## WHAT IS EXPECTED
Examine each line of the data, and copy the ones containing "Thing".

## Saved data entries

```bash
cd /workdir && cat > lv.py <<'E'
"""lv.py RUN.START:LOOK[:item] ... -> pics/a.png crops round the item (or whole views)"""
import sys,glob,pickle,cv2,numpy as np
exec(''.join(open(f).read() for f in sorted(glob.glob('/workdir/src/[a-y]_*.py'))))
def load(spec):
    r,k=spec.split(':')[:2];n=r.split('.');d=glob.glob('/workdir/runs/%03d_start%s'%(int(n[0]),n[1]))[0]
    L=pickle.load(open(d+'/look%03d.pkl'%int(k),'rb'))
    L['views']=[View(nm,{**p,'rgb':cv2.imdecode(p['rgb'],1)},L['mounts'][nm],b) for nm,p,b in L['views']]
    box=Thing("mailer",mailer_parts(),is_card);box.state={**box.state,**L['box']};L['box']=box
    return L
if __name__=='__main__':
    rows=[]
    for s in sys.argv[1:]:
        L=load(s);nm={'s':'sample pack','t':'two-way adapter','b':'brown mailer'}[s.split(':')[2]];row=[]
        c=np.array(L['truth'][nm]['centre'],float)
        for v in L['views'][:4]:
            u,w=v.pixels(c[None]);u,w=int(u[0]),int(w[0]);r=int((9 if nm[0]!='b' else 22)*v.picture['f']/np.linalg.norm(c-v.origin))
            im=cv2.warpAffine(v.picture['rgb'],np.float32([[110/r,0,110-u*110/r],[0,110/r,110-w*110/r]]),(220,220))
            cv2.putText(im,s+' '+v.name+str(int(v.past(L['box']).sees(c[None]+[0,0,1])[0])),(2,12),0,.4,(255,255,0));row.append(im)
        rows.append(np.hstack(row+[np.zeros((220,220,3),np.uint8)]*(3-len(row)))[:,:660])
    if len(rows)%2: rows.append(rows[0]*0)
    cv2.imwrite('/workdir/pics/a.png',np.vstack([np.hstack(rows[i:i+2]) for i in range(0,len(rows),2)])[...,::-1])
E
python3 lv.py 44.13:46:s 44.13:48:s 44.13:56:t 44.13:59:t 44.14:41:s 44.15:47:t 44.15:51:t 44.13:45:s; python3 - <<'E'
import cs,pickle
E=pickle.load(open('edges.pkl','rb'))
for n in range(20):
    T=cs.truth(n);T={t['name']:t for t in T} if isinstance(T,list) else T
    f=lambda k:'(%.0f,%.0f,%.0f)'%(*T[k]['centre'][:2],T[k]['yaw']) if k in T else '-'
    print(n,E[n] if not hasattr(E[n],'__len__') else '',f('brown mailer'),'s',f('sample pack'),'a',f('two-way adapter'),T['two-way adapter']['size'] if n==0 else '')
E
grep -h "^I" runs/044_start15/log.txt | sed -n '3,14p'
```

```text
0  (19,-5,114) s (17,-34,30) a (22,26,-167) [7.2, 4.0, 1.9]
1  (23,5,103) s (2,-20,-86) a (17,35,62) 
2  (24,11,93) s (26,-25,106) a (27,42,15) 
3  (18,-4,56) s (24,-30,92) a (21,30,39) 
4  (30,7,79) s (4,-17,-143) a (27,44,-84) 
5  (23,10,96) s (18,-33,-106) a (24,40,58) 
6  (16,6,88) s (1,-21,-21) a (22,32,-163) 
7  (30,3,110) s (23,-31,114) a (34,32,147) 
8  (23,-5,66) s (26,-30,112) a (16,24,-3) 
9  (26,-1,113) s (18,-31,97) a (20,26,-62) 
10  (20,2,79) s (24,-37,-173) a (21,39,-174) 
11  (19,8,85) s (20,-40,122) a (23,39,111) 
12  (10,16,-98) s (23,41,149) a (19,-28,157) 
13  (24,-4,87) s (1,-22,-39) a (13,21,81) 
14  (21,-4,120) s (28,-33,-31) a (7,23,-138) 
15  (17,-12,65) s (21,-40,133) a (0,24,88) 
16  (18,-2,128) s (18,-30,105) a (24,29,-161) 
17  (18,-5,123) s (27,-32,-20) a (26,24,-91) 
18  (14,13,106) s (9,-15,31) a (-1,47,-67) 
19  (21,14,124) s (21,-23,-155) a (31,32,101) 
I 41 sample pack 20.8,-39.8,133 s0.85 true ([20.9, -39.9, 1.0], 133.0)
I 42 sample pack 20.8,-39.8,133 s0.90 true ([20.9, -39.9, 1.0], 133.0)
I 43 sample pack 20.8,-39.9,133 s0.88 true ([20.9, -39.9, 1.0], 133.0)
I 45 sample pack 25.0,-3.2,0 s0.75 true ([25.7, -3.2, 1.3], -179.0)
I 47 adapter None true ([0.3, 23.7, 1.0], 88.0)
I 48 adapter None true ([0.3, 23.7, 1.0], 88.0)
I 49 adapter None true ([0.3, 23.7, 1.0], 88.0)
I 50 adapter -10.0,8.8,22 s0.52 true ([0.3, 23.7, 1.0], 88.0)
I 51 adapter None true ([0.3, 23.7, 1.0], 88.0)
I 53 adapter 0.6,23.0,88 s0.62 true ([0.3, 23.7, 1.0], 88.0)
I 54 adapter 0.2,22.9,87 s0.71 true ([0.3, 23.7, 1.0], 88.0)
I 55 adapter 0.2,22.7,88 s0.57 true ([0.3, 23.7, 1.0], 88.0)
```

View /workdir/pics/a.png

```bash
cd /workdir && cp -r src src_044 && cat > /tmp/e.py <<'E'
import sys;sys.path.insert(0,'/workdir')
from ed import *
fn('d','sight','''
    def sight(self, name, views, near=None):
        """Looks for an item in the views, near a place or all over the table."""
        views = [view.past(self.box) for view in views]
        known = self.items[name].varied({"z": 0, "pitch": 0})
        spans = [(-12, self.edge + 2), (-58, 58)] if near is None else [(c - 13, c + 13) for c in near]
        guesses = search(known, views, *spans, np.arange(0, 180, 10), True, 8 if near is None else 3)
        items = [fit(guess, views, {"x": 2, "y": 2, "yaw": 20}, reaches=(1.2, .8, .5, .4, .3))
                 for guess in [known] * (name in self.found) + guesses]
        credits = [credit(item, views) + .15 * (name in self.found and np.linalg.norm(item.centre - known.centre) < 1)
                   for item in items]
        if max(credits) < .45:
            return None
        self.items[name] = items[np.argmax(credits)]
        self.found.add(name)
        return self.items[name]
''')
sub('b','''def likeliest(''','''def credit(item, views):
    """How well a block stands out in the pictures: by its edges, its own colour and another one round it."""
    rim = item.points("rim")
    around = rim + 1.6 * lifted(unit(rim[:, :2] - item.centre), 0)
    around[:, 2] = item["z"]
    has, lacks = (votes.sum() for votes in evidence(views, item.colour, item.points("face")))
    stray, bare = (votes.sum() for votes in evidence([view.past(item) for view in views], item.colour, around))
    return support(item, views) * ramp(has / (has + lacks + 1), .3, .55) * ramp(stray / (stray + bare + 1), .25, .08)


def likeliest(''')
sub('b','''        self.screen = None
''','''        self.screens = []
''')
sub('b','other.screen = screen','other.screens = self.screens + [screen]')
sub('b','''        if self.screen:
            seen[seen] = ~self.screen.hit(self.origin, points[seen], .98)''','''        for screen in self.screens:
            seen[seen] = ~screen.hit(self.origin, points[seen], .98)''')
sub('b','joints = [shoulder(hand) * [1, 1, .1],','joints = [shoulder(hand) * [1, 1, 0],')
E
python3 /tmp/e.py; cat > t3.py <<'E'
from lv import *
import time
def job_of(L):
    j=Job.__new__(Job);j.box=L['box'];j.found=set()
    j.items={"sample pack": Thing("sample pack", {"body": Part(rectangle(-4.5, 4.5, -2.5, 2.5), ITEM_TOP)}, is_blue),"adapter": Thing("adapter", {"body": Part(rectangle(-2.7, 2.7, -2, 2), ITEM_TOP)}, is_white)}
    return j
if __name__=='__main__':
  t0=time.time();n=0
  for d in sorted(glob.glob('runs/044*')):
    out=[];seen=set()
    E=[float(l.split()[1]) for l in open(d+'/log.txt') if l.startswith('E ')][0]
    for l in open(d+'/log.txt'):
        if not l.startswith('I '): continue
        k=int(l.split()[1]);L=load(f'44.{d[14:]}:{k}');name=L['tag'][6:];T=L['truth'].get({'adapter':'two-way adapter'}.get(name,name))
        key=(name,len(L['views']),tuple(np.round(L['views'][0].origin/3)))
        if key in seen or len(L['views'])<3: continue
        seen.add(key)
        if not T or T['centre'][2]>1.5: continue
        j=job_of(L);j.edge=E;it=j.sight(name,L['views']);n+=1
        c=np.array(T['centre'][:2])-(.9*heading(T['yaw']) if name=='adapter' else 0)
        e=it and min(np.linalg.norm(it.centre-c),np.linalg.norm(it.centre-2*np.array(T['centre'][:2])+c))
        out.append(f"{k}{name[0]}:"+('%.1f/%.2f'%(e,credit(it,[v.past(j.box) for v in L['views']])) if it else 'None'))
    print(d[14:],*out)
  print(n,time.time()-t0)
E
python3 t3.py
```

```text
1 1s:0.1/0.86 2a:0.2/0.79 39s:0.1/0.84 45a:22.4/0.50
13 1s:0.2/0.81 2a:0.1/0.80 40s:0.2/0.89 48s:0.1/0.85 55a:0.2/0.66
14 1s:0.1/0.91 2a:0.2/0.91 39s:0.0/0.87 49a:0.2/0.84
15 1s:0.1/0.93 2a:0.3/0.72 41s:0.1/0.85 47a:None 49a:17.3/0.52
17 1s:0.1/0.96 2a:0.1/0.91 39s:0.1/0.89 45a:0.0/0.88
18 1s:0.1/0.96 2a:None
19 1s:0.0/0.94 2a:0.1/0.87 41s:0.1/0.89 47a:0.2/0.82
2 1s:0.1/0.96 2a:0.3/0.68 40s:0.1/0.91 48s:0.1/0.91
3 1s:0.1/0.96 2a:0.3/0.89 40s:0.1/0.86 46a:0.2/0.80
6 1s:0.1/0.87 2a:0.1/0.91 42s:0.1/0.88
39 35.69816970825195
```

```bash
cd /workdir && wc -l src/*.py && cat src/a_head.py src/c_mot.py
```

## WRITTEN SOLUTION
    box=Thing("mailer",mailer_parts(),is_card);box.state={**box.state,**L['box']};L['box']=box
    j.items={"sample pack": Thing("sample pack", {"body": Part(rectangle(-4.5, 4.5, -2.5, 2.5), ITEM_TOP)}, is_blue),"adapter": Thing("adapter", {"body": Part(rectangle(-2.7, 2.7, -2, 2), ITEM_TOP)}, is_white)}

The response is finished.